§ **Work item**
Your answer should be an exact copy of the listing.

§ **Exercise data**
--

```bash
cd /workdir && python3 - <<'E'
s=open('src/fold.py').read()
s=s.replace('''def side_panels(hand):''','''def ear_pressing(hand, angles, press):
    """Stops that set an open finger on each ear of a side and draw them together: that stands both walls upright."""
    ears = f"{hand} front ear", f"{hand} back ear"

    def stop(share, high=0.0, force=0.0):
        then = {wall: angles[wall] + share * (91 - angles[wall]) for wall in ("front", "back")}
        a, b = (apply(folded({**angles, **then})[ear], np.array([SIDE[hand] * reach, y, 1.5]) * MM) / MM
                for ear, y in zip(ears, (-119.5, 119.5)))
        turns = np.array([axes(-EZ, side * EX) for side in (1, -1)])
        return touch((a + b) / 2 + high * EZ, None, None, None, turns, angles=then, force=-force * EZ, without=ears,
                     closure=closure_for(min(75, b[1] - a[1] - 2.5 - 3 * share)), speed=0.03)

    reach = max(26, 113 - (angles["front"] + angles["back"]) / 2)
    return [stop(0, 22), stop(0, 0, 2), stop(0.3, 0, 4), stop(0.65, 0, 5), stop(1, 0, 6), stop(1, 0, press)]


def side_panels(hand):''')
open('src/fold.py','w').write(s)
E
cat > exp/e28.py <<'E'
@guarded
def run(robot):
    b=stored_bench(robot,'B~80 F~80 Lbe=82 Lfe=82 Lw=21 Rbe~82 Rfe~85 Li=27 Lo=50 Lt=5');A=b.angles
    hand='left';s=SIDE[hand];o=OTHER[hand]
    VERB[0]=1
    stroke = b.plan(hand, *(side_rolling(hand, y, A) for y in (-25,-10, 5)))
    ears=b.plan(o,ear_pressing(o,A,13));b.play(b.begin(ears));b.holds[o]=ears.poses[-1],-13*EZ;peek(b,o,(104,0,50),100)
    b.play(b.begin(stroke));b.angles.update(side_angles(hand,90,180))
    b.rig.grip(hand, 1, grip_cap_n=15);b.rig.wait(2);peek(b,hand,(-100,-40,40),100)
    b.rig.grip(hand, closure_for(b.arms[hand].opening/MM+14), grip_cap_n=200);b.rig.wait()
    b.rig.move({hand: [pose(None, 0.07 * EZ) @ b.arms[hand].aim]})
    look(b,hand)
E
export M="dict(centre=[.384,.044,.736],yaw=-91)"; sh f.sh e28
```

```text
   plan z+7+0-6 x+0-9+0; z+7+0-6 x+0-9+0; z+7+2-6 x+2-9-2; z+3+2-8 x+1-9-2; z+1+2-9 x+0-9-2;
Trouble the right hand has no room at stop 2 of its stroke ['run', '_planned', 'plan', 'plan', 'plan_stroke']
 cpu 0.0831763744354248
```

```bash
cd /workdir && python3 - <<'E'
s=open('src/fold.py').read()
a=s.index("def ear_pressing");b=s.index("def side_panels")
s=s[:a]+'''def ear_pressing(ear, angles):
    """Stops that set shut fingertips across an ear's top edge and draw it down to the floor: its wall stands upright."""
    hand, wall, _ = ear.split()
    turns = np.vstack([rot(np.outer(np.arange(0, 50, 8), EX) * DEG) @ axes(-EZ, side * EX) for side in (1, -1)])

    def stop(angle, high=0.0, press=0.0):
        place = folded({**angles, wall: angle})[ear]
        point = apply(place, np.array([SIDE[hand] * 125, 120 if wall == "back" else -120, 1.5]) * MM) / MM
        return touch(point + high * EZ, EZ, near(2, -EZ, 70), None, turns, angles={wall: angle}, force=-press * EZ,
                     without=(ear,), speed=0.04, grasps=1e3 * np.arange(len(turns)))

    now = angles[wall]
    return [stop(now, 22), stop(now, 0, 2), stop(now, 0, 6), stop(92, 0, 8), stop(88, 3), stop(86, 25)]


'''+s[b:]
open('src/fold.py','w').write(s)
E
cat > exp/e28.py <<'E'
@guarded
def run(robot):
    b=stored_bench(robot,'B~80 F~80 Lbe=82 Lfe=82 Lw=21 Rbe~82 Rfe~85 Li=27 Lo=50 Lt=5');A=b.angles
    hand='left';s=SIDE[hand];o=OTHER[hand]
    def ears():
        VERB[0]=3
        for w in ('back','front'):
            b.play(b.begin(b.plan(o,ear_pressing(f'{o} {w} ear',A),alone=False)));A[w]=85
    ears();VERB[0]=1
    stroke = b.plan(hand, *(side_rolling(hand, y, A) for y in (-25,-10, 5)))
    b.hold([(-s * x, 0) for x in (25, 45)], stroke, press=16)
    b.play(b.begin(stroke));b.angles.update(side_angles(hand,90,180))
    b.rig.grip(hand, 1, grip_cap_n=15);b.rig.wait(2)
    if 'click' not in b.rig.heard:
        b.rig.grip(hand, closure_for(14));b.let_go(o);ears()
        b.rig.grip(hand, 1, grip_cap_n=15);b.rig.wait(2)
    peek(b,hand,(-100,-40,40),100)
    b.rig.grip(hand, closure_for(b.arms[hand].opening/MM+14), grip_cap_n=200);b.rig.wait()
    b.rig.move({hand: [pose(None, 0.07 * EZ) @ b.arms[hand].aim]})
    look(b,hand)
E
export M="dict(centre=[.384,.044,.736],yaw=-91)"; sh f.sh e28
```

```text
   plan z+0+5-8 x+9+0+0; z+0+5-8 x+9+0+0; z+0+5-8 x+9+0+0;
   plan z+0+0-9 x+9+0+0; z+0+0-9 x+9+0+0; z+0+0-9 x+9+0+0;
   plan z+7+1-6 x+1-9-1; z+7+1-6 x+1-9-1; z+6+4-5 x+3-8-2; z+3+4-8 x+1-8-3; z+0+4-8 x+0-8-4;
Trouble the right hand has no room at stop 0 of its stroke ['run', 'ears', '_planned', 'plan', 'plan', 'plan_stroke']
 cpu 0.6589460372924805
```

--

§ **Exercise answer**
```bash
cd /workdir && python3 - <<'E'
s=open('src/fold.py').read()
s=s.replace('''def side_panels(hand):''','''def ear_pressing(hand, angles, press):
    """Stops that set an open finger on each ear of a side and draw them together: that stands both walls upright."""
    ears = f"{hand} front ear", f"{hand} back ear"

    def stop(share, high=0.0, force=0.0):
        then = {wall: angles[wall] + share * (91 - angles[wall]) for wall in ("front", "back")}
        a, b = (apply(folded({**angles, **then})[ear], np.array([SIDE[hand] * reach, y, 1.5]) * MM) / MM
                for ear, y in zip(ears, (-119.5, 119.5)))
        turns = np.array([axes(-EZ, side * EX) for side in (1, -1)])
        return touch((a + b) / 2 + high * EZ, None, None, None, turns, angles=then, force=-force * EZ, without=ears,
                     closure=closure_for(min(75, b[1] - a[1] - 2.5 - 3 * share)), speed=0.03)

    reach = max(26, 113 - (angles["front"] + angles["back"]) / 2)
    return [stop(0, 22), stop(0, 0, 2), stop(0.3, 0, 4), stop(0.65, 0, 5), stop(1, 0, 6), stop(1, 0, press)]


def side_panels(hand):''')
open('src/fold.py','w').write(s)
E
cat > exp/e28.py <<'E'
@guarded
def run(robot):
    b=stored_bench(robot,'B~80 F~80 Lbe=82 Lfe=82 Lw=21 Rbe~82 Rfe~85 Li=27 Lo=50 Lt=5');A=b.angles
    hand='left';s=SIDE[hand];o=OTHER[hand]
    VERB[0]=1
    stroke = b.plan(hand, *(side_rolling(hand, y, A) for y in (-25,-10, 5)))
    ears=b.plan(o,ear_pressing(o,A,13));b.play(b.begin(ears));b.holds[o]=ears.poses[-1],-13*EZ;peek(b,o,(104,0,50),100)
    b.play(b.begin(stroke));b.angles.update(side_angles(hand,90,180))
    b.rig.grip(hand, 1, grip_cap_n=15);b.rig.wait(2);peek(b,hand,(-100,-40,40),100)
    b.rig.grip(hand, closure_for(b.arms[hand].opening/MM+14), grip_cap_n=200);b.rig.wait()
    b.rig.move({hand: [pose(None, 0.07 * EZ) @ b.arms[hand].aim]})
    look(b,hand)
E
export M="dict(centre=[.384,.044,.736],yaw=-91)"; sh f.sh e28
```

```text
   plan z+7+0-6 x+0-9+0; z+7+0-6 x+0-9+0; z+7+2-6 x+2-9-2; z+3+2-8 x+1-9-2; z+1+2-9 x+0-9-2;
Trouble the right hand has no room at stop 2 of its stroke ['run', '_planned', 'plan', 'plan', 'plan_stroke']
 cpu 0.0831763744354248
```

```bash
cd /workdir && python3 - <<'E'
s=open('src/fold.py').read()
a=s.index("def ear_pressing");b=s.index("def side_panels")
s=s[:a]+'''def ear_pressing(ear, angles):
    """Stops that set shut fingertips across an ear's top edge and draw it down to the floor: its wall stands upright."""
    hand, wall, _ = ear.split()
    turns = np.vstack([rot(np.outer(np.arange(0, 50, 8), EX) * DEG) @ axes(-EZ, side * EX) for side in (1, -1)])

    def stop(angle, high=0.0, press=0.0):
        place = folded({**angles, wall: angle})[ear]
        point = apply(place, np.array([SIDE[hand] * 125, 120 if wall == "back" else -120, 1.5]) * MM) / MM
        return touch(point + high * EZ, EZ, near(2, -EZ, 70), None, turns, angles={wall: angle}, force=-press * EZ,
                     without=(ear,), speed=0.04, grasps=1e3 * np.arange(len(turns)))

    now = angles[wall]
    return [stop(now, 22), stop(now, 0, 2), stop(now, 0, 6), stop(92, 0, 8), stop(88, 3), stop(86, 25)]


'''+s[b:]
open('src/fold.py','w').write(s)
E
cat > exp/e28.py <<'E'
@guarded
def run(robot):
    b=stored_bench(robot,'B~80 F~80 Lbe=82 Lfe=82 Lw=21 Rbe~82 Rfe~85 Li=27 Lo=50 Lt=5');A=b.angles
    hand='left';s=SIDE[hand];o=OTHER[hand]
    def ears():
        VERB[0]=3
        for w in ('back','front'):
            b.play(b.begin(b.plan(o,ear_pressing(f'{o} {w} ear',A),alone=False)));A[w]=85
    ears();VERB[0]=1
    stroke = b.plan(hand, *(side_rolling(hand, y, A) for y in (-25,-10, 5)))
    b.hold([(-s * x, 0) for x in (25, 45)], stroke, press=16)
    b.play(b.begin(stroke));b.angles.update(side_angles(hand,90,180))
    b.rig.grip(hand, 1, grip_cap_n=15);b.rig.wait(2)
    if 'click' not in b.rig.heard:
        b.rig.grip(hand, closure_for(14));b.let_go(o);ears()
        b.rig.grip(hand, 1, grip_cap_n=15);b.rig.wait(2)
    peek(b,hand,(-100,-40,40),100)
    b.rig.grip(hand, closure_for(b.arms[hand].opening/MM+14), grip_cap_n=200);b.rig.wait()
    b.rig.move({hand: [pose(None, 0.07 * EZ) @ b.arms[hand].aim]})
    look(b,hand)
E
export M="dict(centre=[.384,.044,.736],yaw=-91)"; sh f.sh e28
```

```text
   plan z+0+5-8 x+9+0+0; z+0+5-8 x+9+0+0; z+0+5-8 x+9+0+0;
   plan z+0+0-9 x+9+0+0; z+0+0-9 x+9+0+0; z+0+0-9 x+9+0+0;
   plan z+7+1-6 x+1-9-1; z+7+1-6 x+1-9-1; z+6+4-5 x+3-8-2; z+3+4-8 x+1-8-3; z+0+4-8 x+0-8-4;
Trouble the right hand has no room at stop 0 of its stroke ['run', 'ears', '_planned', 'plan', 'plan', 'plan_stroke']
 cpu 0.6589460372924805
```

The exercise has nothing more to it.